At European level signs of disenchantment with democracy are beginning to cast doubt on its feasibility. Isolationism and withdrawal into the private sphere are now perceptible and the disengagement born of emphasis on short-term individual needs is going counter to the shaping of a better, shared future. In the present context, what is the future of a democracy whose model seems obsolete and in which people can take no active part? Can autonomous subgroups, notably those materialising out of the freedoms of the World Wide Web and the culture of insurrection, be considered real forms of opposition?

What would seem to be important in rethinking the implementation of democracy is cutting free of our main image of it – the political regime – as an aggregate of procedures and institutions, and returning to its definition as a set of values and a real mode of collective living. To make artistic experimentation a core part of the debate, the exhibition Get Up is presenting poetic and political works of urban origin that summon us to self-questioning.

The agora was once the cradle of community practices, but is it still the locus for popular expression and representation?
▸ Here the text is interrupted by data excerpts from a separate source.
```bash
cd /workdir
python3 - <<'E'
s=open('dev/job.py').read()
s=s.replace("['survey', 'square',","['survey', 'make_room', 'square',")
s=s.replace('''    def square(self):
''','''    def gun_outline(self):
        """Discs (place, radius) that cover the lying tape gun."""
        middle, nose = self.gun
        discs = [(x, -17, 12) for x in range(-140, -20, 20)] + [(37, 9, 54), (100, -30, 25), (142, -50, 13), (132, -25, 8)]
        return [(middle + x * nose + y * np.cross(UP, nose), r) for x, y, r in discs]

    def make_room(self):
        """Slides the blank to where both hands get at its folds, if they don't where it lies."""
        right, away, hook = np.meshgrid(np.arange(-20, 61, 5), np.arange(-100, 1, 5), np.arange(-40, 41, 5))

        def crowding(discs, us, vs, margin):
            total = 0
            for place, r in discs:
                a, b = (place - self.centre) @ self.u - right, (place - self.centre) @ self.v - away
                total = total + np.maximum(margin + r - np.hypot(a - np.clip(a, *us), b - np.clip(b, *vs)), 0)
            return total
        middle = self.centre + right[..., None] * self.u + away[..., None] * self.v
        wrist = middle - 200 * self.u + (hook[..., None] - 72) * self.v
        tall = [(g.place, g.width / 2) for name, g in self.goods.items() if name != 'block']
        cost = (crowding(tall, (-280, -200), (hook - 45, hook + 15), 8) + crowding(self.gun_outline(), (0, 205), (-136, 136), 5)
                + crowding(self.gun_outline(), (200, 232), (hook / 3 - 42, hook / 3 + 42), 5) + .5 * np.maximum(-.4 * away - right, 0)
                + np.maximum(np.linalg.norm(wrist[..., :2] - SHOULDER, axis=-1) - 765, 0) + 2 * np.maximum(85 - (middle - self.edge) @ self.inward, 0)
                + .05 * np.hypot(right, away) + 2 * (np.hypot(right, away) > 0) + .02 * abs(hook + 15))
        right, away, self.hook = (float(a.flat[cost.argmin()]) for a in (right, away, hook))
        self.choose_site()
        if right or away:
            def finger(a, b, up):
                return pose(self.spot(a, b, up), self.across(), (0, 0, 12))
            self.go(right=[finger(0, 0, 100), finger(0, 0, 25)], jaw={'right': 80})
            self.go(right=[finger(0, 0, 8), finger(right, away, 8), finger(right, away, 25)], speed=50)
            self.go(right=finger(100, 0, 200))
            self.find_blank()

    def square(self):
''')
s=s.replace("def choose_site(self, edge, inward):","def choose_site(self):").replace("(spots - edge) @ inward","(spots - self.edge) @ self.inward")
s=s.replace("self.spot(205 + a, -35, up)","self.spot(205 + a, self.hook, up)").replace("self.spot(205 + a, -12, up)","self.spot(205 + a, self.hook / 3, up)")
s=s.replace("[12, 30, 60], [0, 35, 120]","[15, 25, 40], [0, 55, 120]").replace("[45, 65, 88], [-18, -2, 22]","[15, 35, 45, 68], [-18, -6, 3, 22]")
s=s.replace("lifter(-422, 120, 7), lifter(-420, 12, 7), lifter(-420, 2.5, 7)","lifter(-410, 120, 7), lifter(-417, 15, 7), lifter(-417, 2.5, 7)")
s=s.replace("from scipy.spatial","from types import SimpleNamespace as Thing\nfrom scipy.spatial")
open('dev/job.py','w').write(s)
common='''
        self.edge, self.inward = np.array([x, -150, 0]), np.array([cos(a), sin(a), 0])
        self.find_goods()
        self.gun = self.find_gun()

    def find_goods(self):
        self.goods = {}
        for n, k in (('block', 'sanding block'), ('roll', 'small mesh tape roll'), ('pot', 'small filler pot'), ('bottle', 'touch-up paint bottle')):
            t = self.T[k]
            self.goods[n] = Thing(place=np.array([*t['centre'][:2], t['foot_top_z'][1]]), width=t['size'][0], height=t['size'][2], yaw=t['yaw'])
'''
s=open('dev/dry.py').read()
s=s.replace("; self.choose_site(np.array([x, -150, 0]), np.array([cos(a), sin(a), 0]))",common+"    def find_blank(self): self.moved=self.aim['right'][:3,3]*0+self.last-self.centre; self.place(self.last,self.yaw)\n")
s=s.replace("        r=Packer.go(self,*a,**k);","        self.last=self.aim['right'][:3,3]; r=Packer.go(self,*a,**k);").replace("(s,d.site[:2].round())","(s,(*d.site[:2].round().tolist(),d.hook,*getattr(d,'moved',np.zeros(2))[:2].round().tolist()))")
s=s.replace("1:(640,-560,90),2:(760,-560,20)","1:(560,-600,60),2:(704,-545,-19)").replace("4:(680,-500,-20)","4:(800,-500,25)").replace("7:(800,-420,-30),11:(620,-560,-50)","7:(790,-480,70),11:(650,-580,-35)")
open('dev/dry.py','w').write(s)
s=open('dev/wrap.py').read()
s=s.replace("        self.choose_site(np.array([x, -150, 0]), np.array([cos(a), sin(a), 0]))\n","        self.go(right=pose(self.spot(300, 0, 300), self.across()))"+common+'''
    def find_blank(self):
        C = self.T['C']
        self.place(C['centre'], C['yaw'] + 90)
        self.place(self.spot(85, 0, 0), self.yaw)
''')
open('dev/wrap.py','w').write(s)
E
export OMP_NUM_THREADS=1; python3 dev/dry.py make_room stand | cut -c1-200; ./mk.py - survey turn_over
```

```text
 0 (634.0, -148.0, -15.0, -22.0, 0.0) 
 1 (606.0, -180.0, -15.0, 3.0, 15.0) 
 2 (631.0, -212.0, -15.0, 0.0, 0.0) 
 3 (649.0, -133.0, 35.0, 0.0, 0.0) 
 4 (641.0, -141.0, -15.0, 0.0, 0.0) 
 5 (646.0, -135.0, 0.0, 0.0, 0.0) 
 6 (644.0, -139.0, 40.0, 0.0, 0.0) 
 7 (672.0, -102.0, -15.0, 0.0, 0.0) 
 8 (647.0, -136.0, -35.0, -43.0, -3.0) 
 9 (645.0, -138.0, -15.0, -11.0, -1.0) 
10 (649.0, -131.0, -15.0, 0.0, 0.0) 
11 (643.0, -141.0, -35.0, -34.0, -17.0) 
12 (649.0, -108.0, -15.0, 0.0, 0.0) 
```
The urban context now seems boxed in by rationales of comfort and safety, but even so, when it comes to making demands or calling for the construction of a democratic imagination, people continue to fall back on these places of assembly, and even create new ones. Insurrection, often born in the agora, represents a dysfunction of democracy and as such remains a major resource in putting our institutions to rights. It can also be considered a paroxysmal form of democracy, even though it is constrained by no government and no constitution, and is not yet under threat of betrayal. In restoring sovereignty to the people, can this capacity for resistance and self-assertion symbolise the very essence of democracy and thus constitute a model for its attainment? Does not the richness of democracy lie in its critical capability and its incompletion?”